3rd President of Albania
- In office 24 July 1997 – 24 July 2002
- Prime Minister: Fatos Nano Pandeli Majko Ilir Meta Pandeli Majko
- Preceded by: Sali Berisha
- Succeeded by: Alfred Moisiu

Personal details
- Born: Rexhep Qemal Meidani 17 August 1944 (age 81) Tirana, German Occupied Albania (modern Albania)
- Party: Socialist Party
- Spouse: Lidra Karagjozi
- Children: 2 (Adea, Denion)
- Profession: Physicist

= Rexhep Meidani =

President of Albania from 1997 to 2002

Rexhep Qemal Meidani (born 17 August 1944) is an Albanian physicist, professor, diplomat and politician. Meidani was the president of Albania from 1997 to 2002, and the second to be elected after the first multi-party elections in 1991.

== Education and work in academia ==
Meidani earned a degree in physics from the Faculty of Natural Sciences at the University of Tirana in 1966. He completed postgraduate studies at the University of Caen in France in 1974. He also holds PhDs from the University of Paris XI and the University of Tirana.

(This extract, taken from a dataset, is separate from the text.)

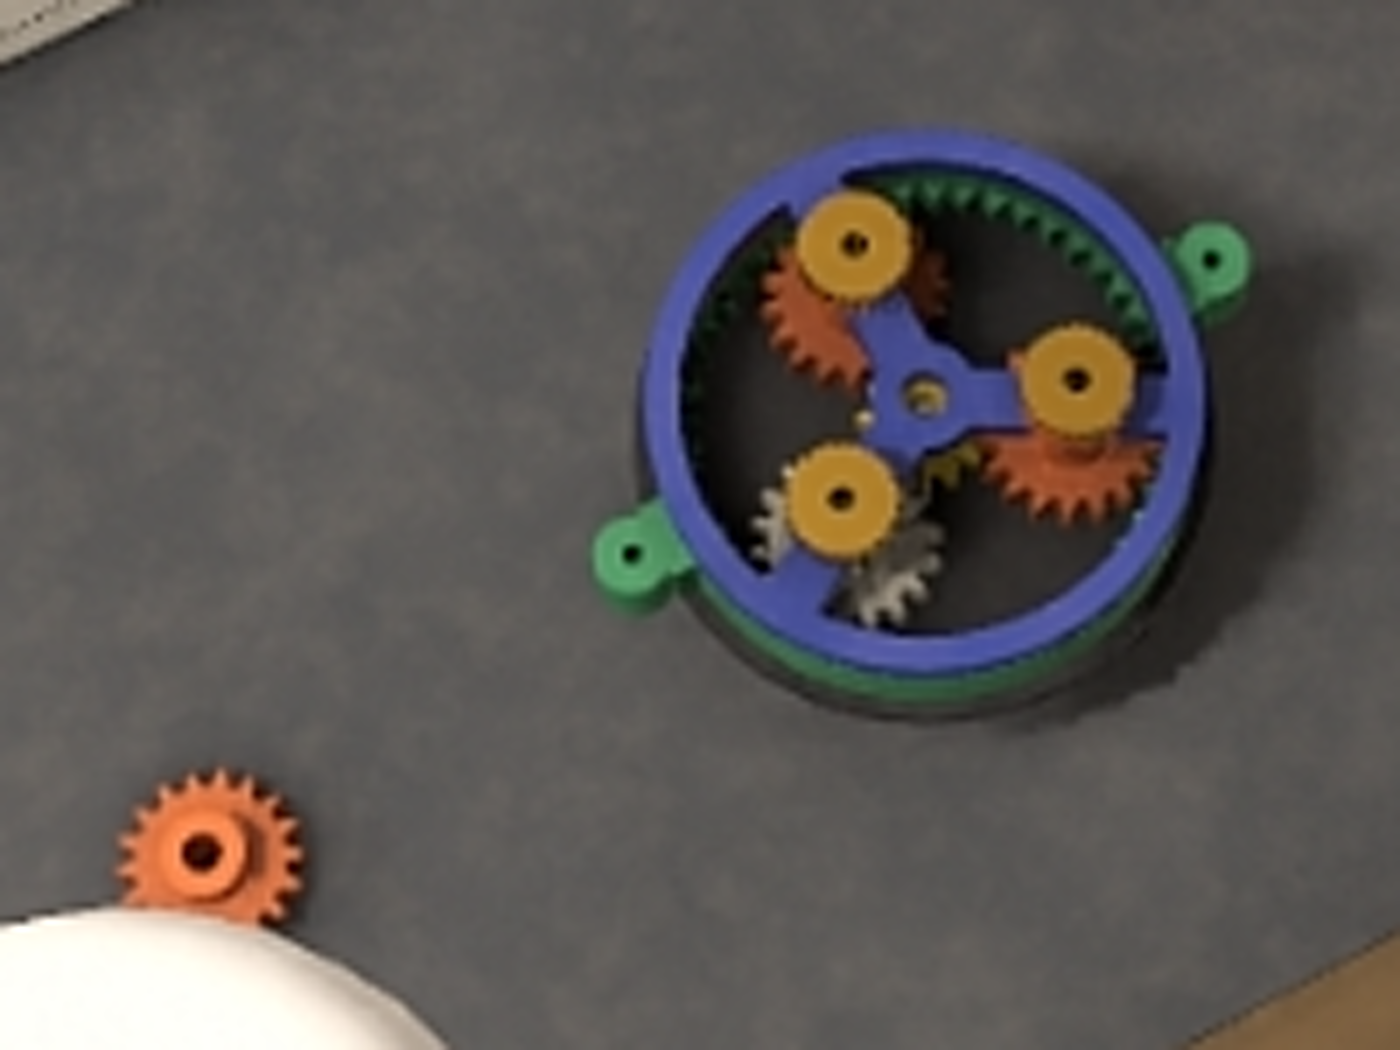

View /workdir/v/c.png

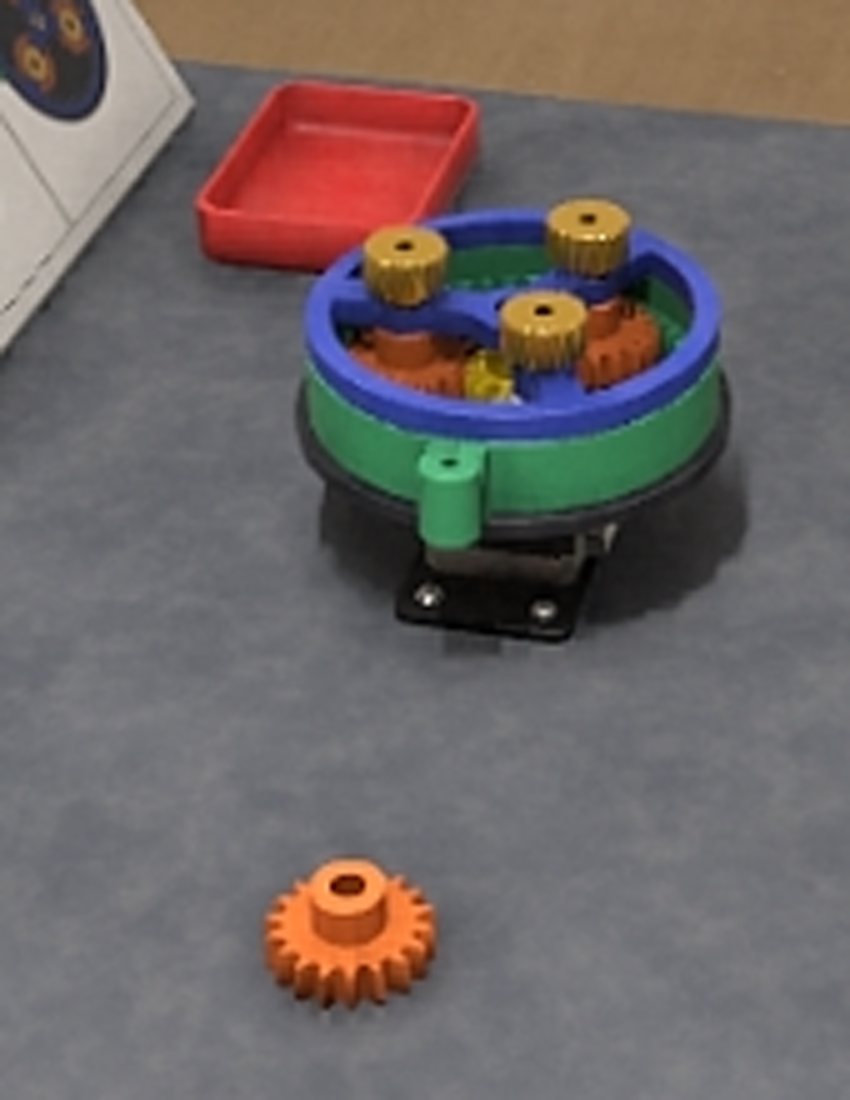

From 1966 to 1996, Meidani held various roles at the University of Tirana, including professor, department chair, and later, dean of the Faculty of Natural Sciences. During this period, he authored numerous studies, books, and articles, both within and outside of Albania. Alongside Eqrem Cabej and Nelson Cabej, he is recognized as one of the prominent academics in the country.

== Political career ==
Meidani's political career began in the 1990s. He assumed the role of the chair of the Central Election Commission during the inaugural multiparty elections in 1991 and was a member of the Presidential Council in the same year. From 1992 to 1996, he actively participated in civil society, serving as the chair of the Board of the Albanian Center of Human Rights from 1994 to 1996. Joining the Socialist Party in 1996, Meidani was elected its Secretary General from 1996 to 1997.

Following his election to the Albanian Assembly in the parliamentary elections of June 1997, Meidani became a member of parliament. Subsequently, after the left coalition, led by the Socialist Party, emerged victorious in the elections, he was proposed by the SP and, on 24 July 1997, was elected as the President of Albania by the Albanian Assembly. He held the office until 2002, with Petrit Ago as his counsellor.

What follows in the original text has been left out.